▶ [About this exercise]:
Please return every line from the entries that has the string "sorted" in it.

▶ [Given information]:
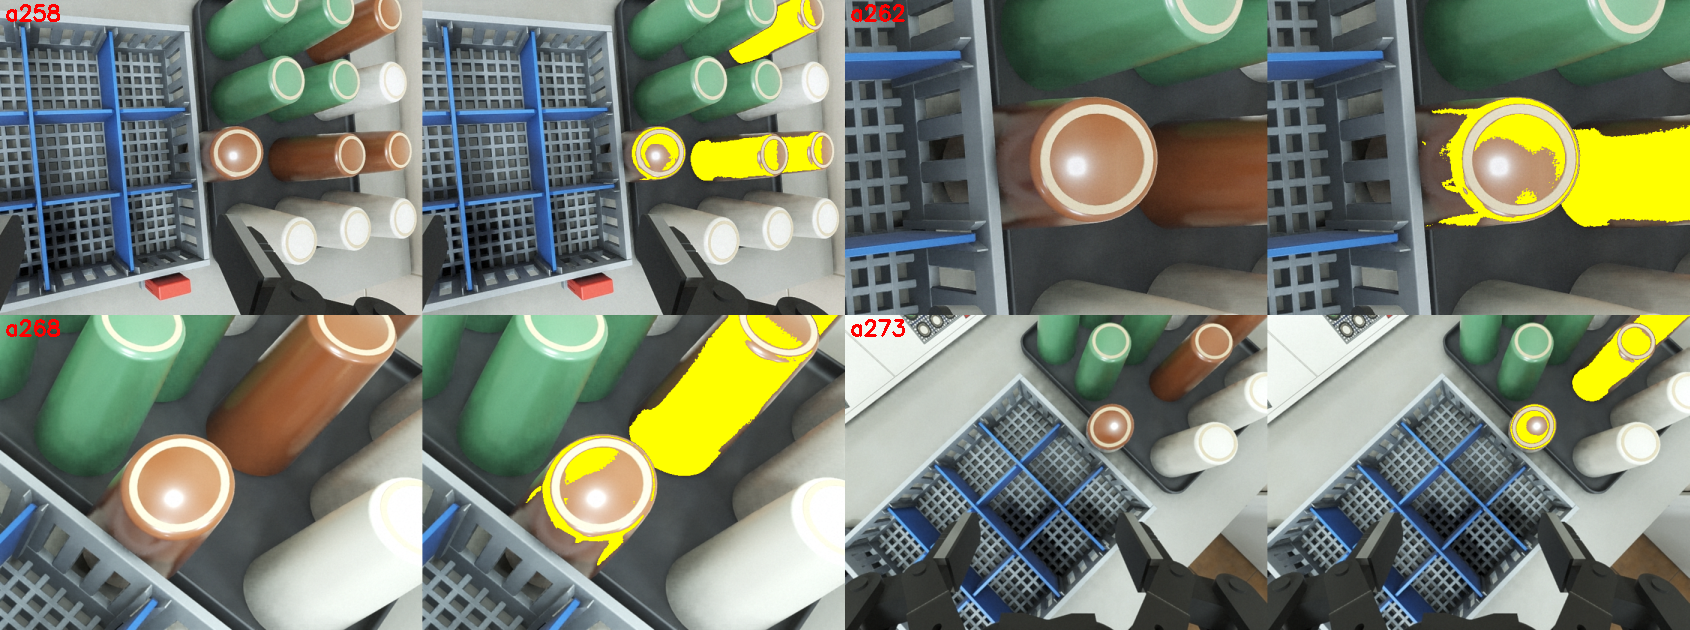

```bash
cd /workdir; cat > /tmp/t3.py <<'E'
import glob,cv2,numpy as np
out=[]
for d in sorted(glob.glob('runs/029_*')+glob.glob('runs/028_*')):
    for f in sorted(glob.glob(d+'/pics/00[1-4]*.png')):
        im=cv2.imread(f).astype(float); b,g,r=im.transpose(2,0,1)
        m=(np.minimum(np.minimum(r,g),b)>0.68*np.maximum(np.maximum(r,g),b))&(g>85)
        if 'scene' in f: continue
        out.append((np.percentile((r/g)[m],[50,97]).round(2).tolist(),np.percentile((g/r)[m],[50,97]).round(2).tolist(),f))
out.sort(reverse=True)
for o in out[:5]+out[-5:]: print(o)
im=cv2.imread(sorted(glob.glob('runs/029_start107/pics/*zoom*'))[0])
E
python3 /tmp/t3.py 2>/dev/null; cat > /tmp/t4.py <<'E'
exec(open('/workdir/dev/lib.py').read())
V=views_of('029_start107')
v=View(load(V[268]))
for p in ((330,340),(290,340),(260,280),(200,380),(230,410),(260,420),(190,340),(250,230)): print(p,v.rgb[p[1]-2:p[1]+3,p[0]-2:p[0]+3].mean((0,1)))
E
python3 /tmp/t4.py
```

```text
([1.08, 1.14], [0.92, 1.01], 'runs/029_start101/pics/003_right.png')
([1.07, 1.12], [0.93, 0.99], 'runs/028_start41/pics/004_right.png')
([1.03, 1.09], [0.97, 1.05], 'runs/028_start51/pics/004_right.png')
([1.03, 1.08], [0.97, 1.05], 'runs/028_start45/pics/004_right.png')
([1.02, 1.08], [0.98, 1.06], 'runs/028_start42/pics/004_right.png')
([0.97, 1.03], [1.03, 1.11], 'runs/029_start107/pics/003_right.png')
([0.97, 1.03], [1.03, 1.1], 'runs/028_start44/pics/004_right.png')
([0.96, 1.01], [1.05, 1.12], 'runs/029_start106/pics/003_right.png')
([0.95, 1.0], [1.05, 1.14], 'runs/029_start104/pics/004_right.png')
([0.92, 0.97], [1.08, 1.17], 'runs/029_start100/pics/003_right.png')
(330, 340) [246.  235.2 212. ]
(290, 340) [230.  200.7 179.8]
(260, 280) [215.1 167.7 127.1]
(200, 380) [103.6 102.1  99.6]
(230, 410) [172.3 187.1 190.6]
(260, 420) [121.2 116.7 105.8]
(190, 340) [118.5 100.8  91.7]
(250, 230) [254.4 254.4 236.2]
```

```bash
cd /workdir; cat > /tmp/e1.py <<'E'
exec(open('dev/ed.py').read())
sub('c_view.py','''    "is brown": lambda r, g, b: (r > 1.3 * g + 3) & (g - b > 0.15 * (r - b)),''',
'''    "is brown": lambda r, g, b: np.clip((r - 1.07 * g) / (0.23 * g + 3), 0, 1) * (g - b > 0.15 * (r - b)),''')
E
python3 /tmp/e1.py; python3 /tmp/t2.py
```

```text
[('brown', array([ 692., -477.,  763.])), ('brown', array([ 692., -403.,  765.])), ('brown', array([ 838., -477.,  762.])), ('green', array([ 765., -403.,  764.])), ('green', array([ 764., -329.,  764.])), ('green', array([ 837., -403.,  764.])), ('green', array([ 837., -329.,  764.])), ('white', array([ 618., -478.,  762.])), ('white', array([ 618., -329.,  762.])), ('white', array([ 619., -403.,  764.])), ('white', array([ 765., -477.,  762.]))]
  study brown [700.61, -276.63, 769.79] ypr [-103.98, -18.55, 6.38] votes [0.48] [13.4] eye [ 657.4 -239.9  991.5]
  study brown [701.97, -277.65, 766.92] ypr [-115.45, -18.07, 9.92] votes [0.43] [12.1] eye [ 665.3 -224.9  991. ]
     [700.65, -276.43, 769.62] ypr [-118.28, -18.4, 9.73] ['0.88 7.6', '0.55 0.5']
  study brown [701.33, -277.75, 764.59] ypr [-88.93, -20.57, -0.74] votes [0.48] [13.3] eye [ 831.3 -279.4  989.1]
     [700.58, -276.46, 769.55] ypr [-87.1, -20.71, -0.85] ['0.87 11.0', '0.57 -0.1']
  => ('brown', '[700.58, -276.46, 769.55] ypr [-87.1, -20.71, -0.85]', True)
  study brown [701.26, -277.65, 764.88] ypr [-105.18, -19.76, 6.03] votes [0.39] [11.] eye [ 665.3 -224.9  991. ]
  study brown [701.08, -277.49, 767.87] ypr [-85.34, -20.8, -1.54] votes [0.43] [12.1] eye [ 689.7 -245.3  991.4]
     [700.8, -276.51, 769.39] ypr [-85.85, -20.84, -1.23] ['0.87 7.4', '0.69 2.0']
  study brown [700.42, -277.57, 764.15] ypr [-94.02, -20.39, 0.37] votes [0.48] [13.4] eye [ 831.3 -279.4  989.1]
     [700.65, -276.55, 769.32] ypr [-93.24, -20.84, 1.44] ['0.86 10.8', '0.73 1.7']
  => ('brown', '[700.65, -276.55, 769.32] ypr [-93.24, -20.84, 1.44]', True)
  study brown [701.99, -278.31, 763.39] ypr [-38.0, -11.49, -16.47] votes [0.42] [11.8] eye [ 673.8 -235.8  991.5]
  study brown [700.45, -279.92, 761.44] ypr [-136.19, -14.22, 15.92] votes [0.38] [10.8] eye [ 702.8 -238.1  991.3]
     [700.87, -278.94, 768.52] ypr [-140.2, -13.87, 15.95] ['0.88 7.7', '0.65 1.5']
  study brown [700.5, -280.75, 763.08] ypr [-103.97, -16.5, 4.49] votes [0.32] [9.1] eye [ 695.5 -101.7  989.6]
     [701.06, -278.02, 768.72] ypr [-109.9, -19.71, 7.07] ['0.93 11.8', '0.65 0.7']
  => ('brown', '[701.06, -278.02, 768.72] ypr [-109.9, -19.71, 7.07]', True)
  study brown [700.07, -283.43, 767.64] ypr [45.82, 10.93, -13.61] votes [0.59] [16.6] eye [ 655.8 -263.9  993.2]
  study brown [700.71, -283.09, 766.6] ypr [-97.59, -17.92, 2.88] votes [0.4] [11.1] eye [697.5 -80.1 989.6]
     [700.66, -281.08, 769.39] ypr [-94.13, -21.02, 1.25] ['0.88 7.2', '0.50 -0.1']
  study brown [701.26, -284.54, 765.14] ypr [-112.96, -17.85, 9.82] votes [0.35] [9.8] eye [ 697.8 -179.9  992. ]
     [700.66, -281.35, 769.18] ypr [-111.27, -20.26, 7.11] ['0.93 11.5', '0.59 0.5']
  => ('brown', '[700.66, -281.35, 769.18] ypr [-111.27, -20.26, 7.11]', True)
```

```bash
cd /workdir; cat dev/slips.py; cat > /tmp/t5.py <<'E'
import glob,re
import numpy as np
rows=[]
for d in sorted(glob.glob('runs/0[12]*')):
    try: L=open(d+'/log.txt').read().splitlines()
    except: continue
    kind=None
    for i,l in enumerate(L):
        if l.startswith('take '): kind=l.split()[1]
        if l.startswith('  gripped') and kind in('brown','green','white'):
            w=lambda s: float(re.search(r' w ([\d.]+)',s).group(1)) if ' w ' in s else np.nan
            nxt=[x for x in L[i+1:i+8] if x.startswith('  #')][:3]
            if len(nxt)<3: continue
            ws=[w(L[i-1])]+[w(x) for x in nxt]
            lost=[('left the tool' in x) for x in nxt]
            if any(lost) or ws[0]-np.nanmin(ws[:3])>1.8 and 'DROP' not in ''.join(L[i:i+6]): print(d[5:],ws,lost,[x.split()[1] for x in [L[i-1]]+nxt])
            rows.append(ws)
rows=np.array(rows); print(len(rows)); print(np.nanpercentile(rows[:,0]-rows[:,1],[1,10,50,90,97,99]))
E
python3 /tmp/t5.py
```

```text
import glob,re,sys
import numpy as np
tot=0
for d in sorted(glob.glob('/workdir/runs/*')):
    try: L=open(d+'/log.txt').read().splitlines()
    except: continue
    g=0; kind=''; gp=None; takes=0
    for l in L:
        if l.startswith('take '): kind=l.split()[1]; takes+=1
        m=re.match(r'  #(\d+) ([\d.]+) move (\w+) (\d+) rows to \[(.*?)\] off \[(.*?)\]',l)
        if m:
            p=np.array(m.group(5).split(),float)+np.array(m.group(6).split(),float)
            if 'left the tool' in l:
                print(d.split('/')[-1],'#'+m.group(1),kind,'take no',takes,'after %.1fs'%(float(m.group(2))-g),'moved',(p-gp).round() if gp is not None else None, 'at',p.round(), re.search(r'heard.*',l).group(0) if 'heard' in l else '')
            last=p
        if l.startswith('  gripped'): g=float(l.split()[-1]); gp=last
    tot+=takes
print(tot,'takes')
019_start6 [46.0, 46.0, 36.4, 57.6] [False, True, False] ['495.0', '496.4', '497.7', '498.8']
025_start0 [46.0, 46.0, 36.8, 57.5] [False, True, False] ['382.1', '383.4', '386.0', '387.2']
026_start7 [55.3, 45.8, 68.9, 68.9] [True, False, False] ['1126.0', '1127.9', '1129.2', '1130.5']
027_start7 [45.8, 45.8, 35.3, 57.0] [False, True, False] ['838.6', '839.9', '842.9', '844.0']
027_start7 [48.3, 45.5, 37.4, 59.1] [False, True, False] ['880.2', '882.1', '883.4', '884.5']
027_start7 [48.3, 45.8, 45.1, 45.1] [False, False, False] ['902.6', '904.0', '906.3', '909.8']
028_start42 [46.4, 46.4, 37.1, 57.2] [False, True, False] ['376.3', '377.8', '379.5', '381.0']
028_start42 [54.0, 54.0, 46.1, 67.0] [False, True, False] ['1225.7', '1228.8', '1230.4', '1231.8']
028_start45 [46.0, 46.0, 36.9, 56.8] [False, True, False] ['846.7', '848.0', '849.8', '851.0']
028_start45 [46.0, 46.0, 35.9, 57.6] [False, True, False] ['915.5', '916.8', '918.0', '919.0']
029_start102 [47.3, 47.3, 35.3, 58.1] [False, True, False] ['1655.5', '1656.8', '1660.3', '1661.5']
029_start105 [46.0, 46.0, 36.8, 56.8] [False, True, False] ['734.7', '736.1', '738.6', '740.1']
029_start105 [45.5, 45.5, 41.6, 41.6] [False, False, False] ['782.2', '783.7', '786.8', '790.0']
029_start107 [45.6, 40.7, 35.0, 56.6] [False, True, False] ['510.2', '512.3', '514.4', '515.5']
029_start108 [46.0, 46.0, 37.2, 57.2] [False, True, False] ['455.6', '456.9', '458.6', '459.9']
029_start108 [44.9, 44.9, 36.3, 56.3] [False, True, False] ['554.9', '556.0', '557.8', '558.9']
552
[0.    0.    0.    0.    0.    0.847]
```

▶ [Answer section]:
for d in sorted(glob.glob('runs/029_*')+glob.glob('runs/028_*')):
    for f in sorted(glob.glob(d+'/pics/00[1-4]*.png')):
im=cv2.imread(sorted(glob.glob('runs/029_start107/pics/*zoom*'))[0])
for d in sorted(glob.glob('runs/0[12]*')):
for d in sorted(glob.glob('/workdir/runs/*')):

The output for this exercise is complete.